October 30, 2012
I have half of a pumpkin sitting in the fridge for a few days, and tonight seems to be a good night to use it up ( or parts of it anyways). When I came across this recipe I knew right away it will be the perfect one.
This dish is easy to make with very little chopping or cutting. The pumpkin adds a sweetness to the hot spicy red curry, which usually is a little too hot for me. The only thing I will change is to add the pumpkin the same time as the beef as the meat is a bit over cooked and too chewy.
Beef Curry with Pumpkin Recipe
Adapted from Thai Cooking Made Easy
Serves 4 | Prep Time: 8 minutes | Cook Time: 25 minutes
1 1/2 tablespoons vegetable oil
1 pack (1.76 ounce/50g) red curry paste (see picture below)

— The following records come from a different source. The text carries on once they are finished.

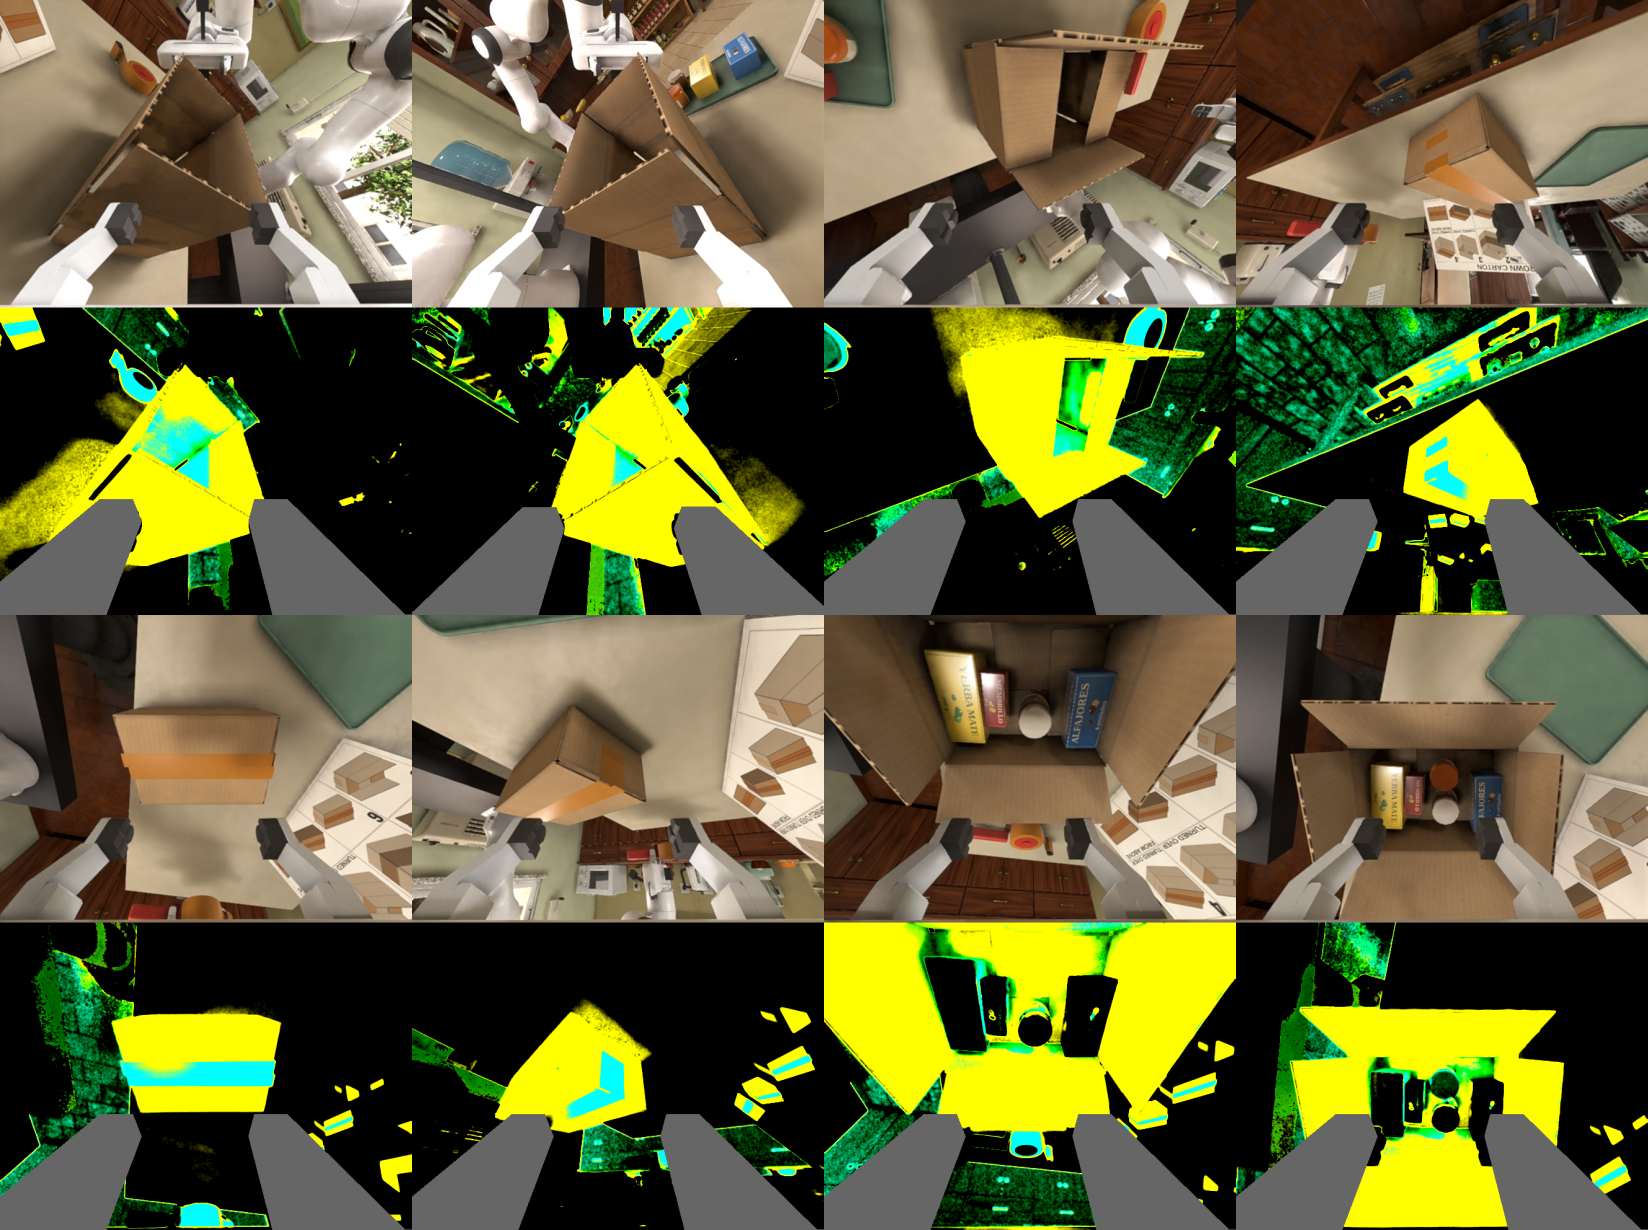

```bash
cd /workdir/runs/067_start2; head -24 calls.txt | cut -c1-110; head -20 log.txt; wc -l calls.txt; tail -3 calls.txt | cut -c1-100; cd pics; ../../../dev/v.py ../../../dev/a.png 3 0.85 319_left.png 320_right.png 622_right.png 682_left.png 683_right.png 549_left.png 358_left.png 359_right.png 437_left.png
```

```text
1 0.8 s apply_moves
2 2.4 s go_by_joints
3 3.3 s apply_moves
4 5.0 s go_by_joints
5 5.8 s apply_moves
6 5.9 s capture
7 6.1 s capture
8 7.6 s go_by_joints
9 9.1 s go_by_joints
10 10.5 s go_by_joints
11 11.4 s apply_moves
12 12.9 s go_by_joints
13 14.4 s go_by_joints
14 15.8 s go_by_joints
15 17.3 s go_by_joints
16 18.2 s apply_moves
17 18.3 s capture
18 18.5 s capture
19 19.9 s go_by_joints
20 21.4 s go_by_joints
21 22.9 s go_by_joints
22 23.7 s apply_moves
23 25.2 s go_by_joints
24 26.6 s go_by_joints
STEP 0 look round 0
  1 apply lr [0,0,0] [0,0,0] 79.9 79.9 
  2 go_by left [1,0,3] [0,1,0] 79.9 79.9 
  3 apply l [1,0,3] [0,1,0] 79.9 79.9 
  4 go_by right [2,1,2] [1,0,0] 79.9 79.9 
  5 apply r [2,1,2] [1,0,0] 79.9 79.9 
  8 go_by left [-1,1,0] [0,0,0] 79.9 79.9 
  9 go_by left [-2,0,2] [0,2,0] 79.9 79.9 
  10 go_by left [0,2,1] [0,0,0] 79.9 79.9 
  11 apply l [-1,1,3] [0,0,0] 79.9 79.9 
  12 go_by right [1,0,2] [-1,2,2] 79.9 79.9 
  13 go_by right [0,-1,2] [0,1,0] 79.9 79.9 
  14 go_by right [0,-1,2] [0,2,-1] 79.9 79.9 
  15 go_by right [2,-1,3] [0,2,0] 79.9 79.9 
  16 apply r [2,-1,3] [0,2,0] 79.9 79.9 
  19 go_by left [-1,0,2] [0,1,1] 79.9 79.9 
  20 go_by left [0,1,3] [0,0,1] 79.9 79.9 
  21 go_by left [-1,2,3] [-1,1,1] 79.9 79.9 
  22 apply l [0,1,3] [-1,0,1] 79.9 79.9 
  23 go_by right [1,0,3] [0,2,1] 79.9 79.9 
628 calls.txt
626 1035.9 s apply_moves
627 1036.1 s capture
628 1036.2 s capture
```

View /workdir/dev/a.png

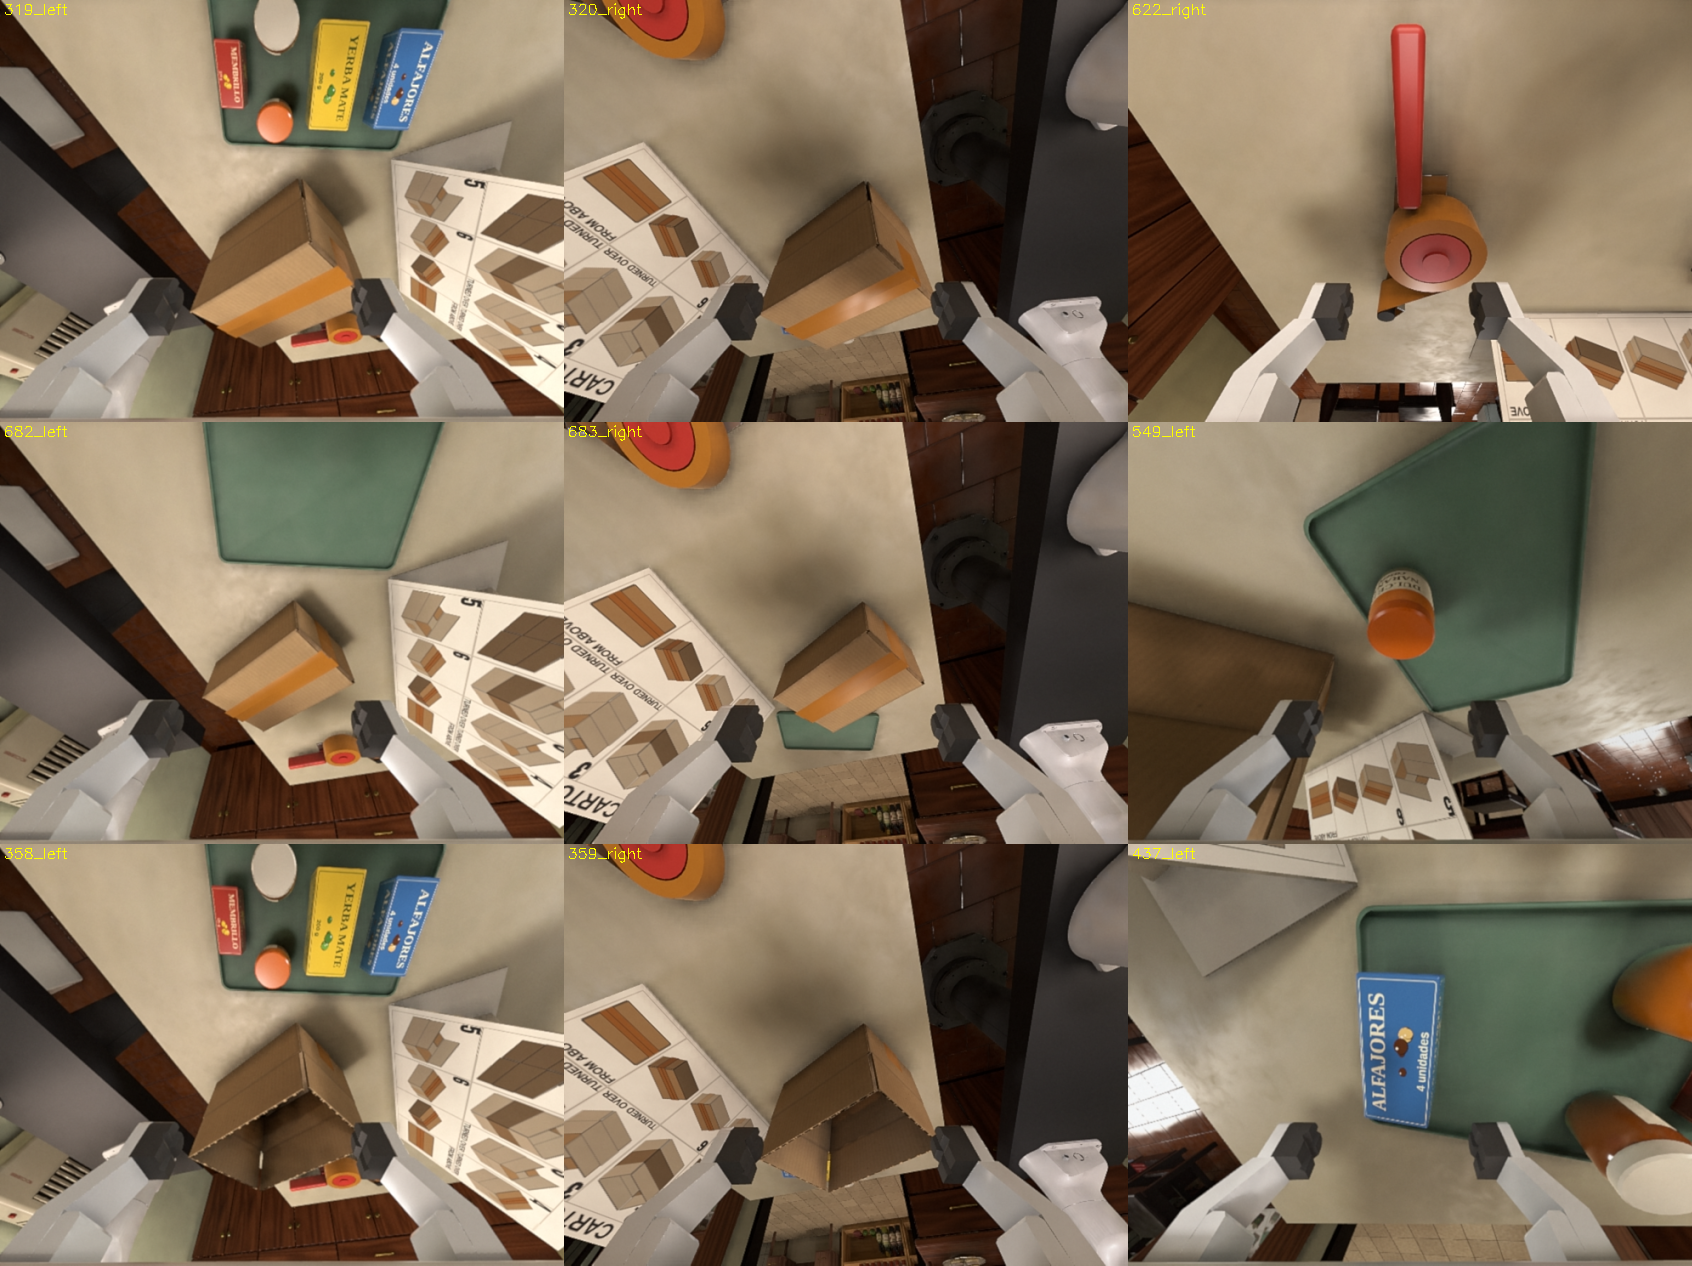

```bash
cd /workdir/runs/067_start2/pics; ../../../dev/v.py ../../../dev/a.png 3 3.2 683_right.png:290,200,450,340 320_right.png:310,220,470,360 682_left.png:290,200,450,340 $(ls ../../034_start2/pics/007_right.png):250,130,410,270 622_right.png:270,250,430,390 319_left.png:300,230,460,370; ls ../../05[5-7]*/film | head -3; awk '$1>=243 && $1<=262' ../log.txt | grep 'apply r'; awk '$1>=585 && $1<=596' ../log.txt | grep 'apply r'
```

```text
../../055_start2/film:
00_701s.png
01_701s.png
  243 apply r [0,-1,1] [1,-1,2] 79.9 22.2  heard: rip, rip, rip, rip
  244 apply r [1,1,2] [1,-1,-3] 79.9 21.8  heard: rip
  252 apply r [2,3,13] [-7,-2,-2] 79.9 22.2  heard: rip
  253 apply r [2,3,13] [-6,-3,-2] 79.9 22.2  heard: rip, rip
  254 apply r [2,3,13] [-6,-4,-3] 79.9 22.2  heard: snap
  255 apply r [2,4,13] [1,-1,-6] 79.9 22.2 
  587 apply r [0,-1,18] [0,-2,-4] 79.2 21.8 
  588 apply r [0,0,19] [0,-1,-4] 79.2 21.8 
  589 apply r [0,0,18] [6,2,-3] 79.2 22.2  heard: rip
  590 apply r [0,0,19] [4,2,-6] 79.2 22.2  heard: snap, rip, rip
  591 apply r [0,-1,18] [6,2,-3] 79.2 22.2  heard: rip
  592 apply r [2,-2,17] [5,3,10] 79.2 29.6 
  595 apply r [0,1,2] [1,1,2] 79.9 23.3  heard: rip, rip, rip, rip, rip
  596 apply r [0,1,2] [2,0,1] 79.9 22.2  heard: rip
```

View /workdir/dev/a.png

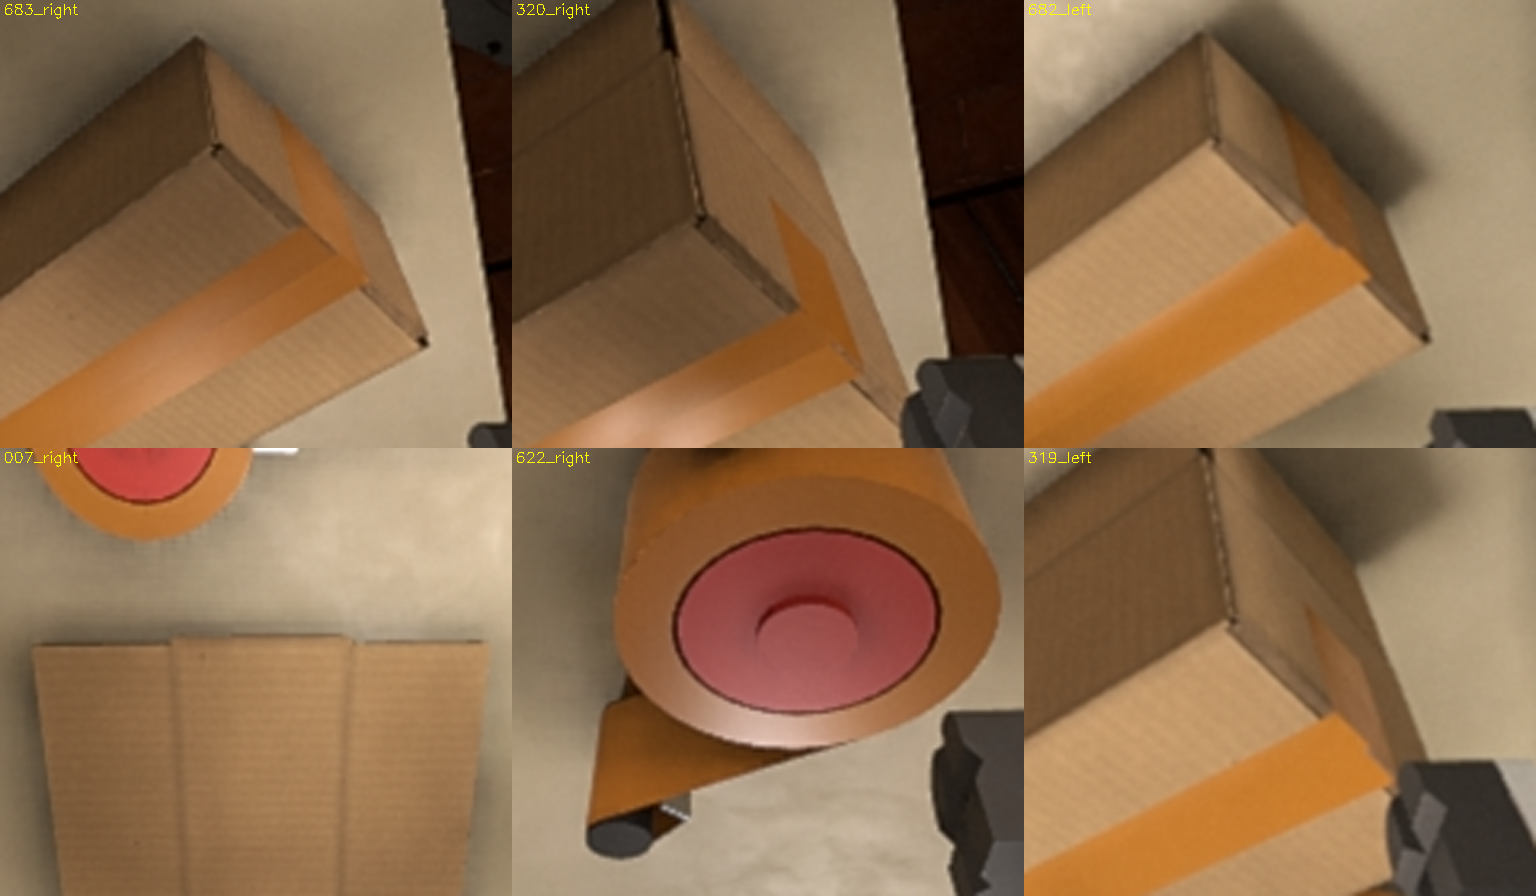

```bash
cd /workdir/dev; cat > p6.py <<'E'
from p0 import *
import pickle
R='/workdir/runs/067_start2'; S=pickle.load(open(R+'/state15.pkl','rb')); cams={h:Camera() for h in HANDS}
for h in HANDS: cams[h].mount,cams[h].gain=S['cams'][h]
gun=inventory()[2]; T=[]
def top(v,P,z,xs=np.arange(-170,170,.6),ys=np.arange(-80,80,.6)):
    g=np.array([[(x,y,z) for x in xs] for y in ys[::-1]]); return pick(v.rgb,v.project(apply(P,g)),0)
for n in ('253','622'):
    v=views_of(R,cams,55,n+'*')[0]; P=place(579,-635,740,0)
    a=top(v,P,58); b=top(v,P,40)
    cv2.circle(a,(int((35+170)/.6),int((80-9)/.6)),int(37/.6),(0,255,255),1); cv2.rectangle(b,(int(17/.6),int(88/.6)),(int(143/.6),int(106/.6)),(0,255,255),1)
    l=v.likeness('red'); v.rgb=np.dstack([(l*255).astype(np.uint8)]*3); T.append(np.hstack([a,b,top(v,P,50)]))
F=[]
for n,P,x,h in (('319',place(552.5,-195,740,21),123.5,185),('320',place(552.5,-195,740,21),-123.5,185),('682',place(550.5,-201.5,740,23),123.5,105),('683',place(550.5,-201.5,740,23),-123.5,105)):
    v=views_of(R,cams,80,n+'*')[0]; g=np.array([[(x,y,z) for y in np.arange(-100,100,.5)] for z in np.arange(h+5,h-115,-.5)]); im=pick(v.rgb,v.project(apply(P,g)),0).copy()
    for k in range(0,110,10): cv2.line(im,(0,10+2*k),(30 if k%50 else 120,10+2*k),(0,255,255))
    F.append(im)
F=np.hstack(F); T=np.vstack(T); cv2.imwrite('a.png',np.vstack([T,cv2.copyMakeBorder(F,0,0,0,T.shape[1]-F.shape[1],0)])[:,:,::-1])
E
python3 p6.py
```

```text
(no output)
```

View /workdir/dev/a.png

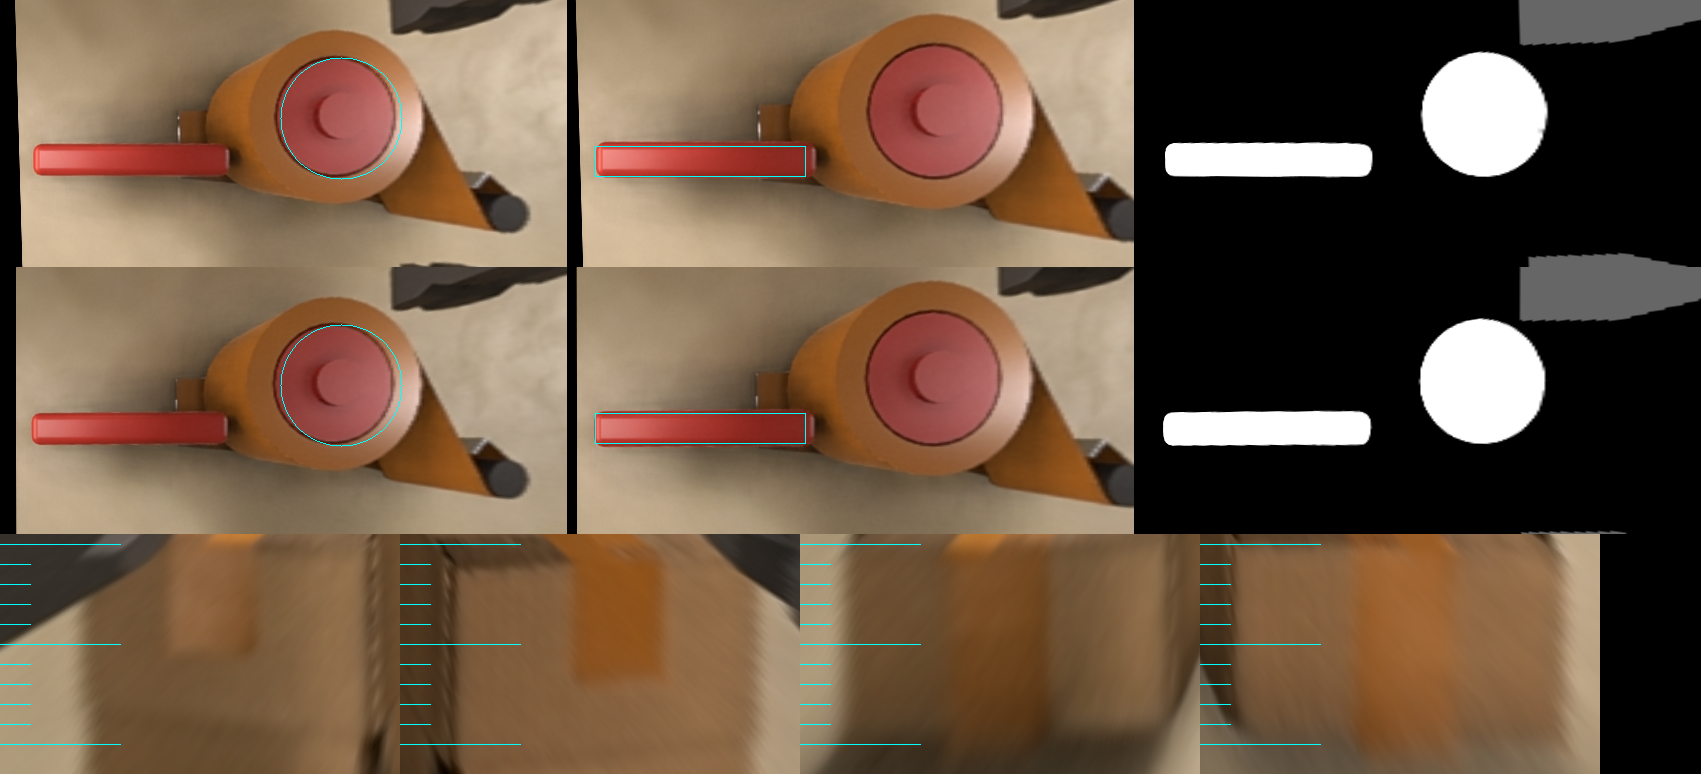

4 tablespoons plus 1 1/2 cups (350ml) coconut milk
1 pound beef, sliced thinly
1 1/2 tablespoons fish sauce
1 teaspoon sugar
1/4 teaspoon paprika powder
6 kaffir lime leaves
1 1/2 cups cubed pumpkin or Kabocha pumpkin
In a small bowl, mix together the vegetable oil, red curry paste and 4 tablespoons coconut milk. Stir-fry the red curry paste mixture in a wok over medium heat until fragrant.
Add the beef and give a quick toss. Let it cook for about 1 minute and then add in the 1 1/2 cups coconut milk, fish sauce, sugar, paprika powder and kaffir leaves. Stir to mix.
Bring to a boil and then reduce the heat. Cook for 8-10 minutes. Add the pumpkin and cook for another 4-5 minutes. Serve with rice.